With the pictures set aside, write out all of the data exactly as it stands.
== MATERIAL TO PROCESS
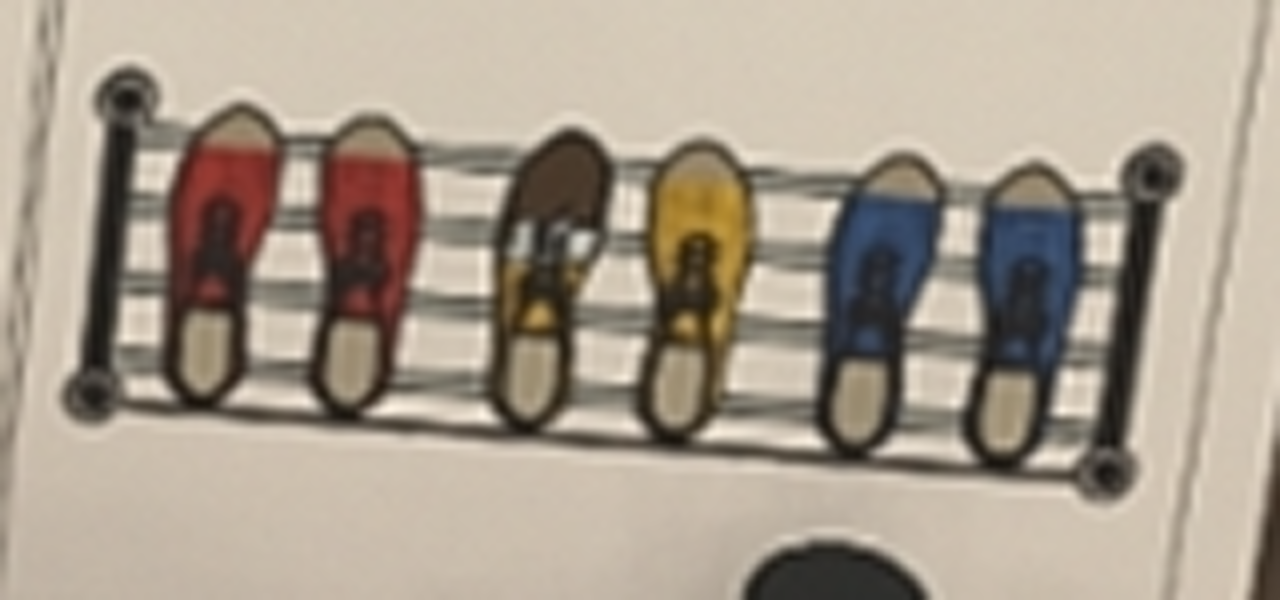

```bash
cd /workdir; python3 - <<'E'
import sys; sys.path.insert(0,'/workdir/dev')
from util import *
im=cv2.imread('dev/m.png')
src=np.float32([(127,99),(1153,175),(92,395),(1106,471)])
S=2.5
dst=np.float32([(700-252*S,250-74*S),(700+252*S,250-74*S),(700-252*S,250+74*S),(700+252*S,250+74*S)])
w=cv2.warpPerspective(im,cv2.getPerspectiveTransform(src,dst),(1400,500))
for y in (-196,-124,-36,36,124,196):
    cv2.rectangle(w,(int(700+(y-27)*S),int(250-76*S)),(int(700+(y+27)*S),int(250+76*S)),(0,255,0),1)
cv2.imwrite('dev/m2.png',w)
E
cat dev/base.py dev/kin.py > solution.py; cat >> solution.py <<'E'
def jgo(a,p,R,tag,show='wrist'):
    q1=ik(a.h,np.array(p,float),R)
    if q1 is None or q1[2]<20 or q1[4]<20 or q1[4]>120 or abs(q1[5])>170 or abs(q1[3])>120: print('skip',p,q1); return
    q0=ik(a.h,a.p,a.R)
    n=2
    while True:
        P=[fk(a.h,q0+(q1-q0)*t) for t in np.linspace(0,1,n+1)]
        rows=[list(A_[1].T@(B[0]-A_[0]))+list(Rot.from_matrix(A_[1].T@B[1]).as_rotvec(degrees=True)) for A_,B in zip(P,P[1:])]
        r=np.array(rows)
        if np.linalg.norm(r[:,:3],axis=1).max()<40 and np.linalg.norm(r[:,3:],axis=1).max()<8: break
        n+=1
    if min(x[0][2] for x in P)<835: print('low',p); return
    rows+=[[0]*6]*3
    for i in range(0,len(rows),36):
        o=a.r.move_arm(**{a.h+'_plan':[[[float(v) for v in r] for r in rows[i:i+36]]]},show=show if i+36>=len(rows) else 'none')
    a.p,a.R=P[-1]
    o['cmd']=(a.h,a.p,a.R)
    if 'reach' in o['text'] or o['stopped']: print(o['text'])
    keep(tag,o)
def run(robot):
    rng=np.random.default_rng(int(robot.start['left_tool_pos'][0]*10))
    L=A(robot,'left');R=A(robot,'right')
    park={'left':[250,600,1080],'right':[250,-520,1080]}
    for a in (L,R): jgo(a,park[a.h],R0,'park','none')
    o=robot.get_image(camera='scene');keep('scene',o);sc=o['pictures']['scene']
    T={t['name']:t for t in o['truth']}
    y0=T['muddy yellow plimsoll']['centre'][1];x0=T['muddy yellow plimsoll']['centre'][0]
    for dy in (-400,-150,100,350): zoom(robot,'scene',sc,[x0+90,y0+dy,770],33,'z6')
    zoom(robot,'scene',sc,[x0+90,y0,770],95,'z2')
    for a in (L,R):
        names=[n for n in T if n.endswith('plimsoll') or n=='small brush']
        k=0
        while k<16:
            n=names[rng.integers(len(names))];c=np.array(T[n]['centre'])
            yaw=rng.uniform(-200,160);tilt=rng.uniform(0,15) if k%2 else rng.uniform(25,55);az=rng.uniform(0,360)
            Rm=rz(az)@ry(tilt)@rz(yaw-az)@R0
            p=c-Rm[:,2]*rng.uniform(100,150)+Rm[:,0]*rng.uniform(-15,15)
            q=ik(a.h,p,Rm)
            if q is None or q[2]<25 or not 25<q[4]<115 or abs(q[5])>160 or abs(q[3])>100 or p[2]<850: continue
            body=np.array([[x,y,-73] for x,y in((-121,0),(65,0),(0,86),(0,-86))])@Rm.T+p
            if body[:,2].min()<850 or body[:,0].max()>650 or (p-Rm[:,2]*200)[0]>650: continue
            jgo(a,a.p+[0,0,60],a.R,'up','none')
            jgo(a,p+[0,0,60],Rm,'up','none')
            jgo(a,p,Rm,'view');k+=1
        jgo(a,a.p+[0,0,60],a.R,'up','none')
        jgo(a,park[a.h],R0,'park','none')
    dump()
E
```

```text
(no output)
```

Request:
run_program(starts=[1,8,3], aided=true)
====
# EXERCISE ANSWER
```bash
cd /workdir; python3 - <<'E'
import sys; sys.path.insert(0,'/workdir/dev')
from util import *
im=cv2.imread('dev/m.png')
src=np.float32([(127,99),(1153,175),(92,395),(1106,471)])
S=2.5
dst=np.float32([(700-252*S,250-74*S),(700+252*S,250-74*S),(700-252*S,250+74*S),(700+252*S,250+74*S)])
w=cv2.warpPerspective(im,cv2.getPerspectiveTransform(src,dst),(1400,500))
for y in (-196,-124,-36,36,124,196):
    cv2.rectangle(w,(int(700+(y-27)*S),int(250-76*S)),(int(700+(y+27)*S),int(250+76*S)),(0,255,0),1)
cv2.imwrite('dev/m2.png',w)
E
cat dev/base.py dev/kin.py > solution.py; cat >> solution.py <<'E'
def jgo(a,p,R,tag,show='wrist'):
    q1=ik(a.h,np.array(p,float),R)
    if q1 is None or q1[2]<20 or q1[4]<20 or q1[4]>120 or abs(q1[5])>170 or abs(q1[3])>120: print('skip',p,q1); return
    q0=ik(a.h,a.p,a.R)
    n=2
    while True:
        P=[fk(a.h,q0+(q1-q0)*t) for t in np.linspace(0,1,n+1)]
        rows=[list(A_[1].T@(B[0]-A_[0]))+list(Rot.from_matrix(A_[1].T@B[1]).as_rotvec(degrees=True)) for A_,B in zip(P,P[1:])]
        r=np.array(rows)
        if np.linalg.norm(r[:,:3],axis=1).max()<40 and np.linalg.norm(r[:,3:],axis=1).max()<8: break
        n+=1
    if min(x[0][2] for x in P)<835: print('low',p); return
    rows+=[[0]*6]*3
    for i in range(0,len(rows),36):
        o=a.r.move_arm(**{a.h+'_plan':[[[float(v) for v in r] for r in rows[i:i+36]]]},show=show if i+36>=len(rows) else 'none')
    a.p,a.R=P[-1]
    o['cmd']=(a.h,a.p,a.R)
    if 'reach' in o['text'] or o['stopped']: print(o['text'])
    keep(tag,o)
def run(robot):
    rng=np.random.default_rng(int(robot.start['left_tool_pos'][0]*10))
    L=A(robot,'left');R=A(robot,'right')
    park={'left':[250,600,1080],'right':[250,-520,1080]}
    for a in (L,R): jgo(a,park[a.h],R0,'park','none')
    o=robot.get_image(camera='scene');keep('scene',o);sc=o['pictures']['scene']
    T={t['name']:t for t in o['truth']}
    y0=T['muddy yellow plimsoll']['centre'][1];x0=T['muddy yellow plimsoll']['centre'][0]
    for dy in (-400,-150,100,350): zoom(robot,'scene',sc,[x0+90,y0+dy,770],33,'z6')
    zoom(robot,'scene',sc,[x0+90,y0,770],95,'z2')
    for a in (L,R):
        names=[n for n in T if n.endswith('plimsoll') or n=='small brush']
        k=0
        while k<16:
            n=names[rng.integers(len(names))];c=np.array(T[n]['centre'])
            yaw=rng.uniform(-200,160);tilt=rng.uniform(0,15) if k%2 else rng.uniform(25,55);az=rng.uniform(0,360)
            Rm=rz(az)@ry(tilt)@rz(yaw-az)@R0
            p=c-Rm[:,2]*rng.uniform(100,150)+Rm[:,0]*rng.uniform(-15,15)
            q=ik(a.h,p,Rm)
            if q is None or q[2]<25 or not 25<q[4]<115 or abs(q[5])>160 or abs(q[3])>100 or p[2]<850: continue
            body=np.array([[x,y,-73] for x,y in((-121,0),(65,0),(0,86),(0,-86))])@Rm.T+p
            if body[:,2].min()<850 or body[:,0].max()>650 or (p-Rm[:,2]*200)[0]>650: continue
            jgo(a,a.p+[0,0,60],a.R,'up','none')
            jgo(a,p+[0,0,60],Rm,'up','none')
            jgo(a,p,Rm,'view');k+=1
        jgo(a,a.p+[0,0,60],a.R,'up','none')
        jgo(a,park[a.h],R0,'park','none')
    dump()
E
```

```text
(no output)
```

Request:
run_program(starts=[1,8,3], aided=true)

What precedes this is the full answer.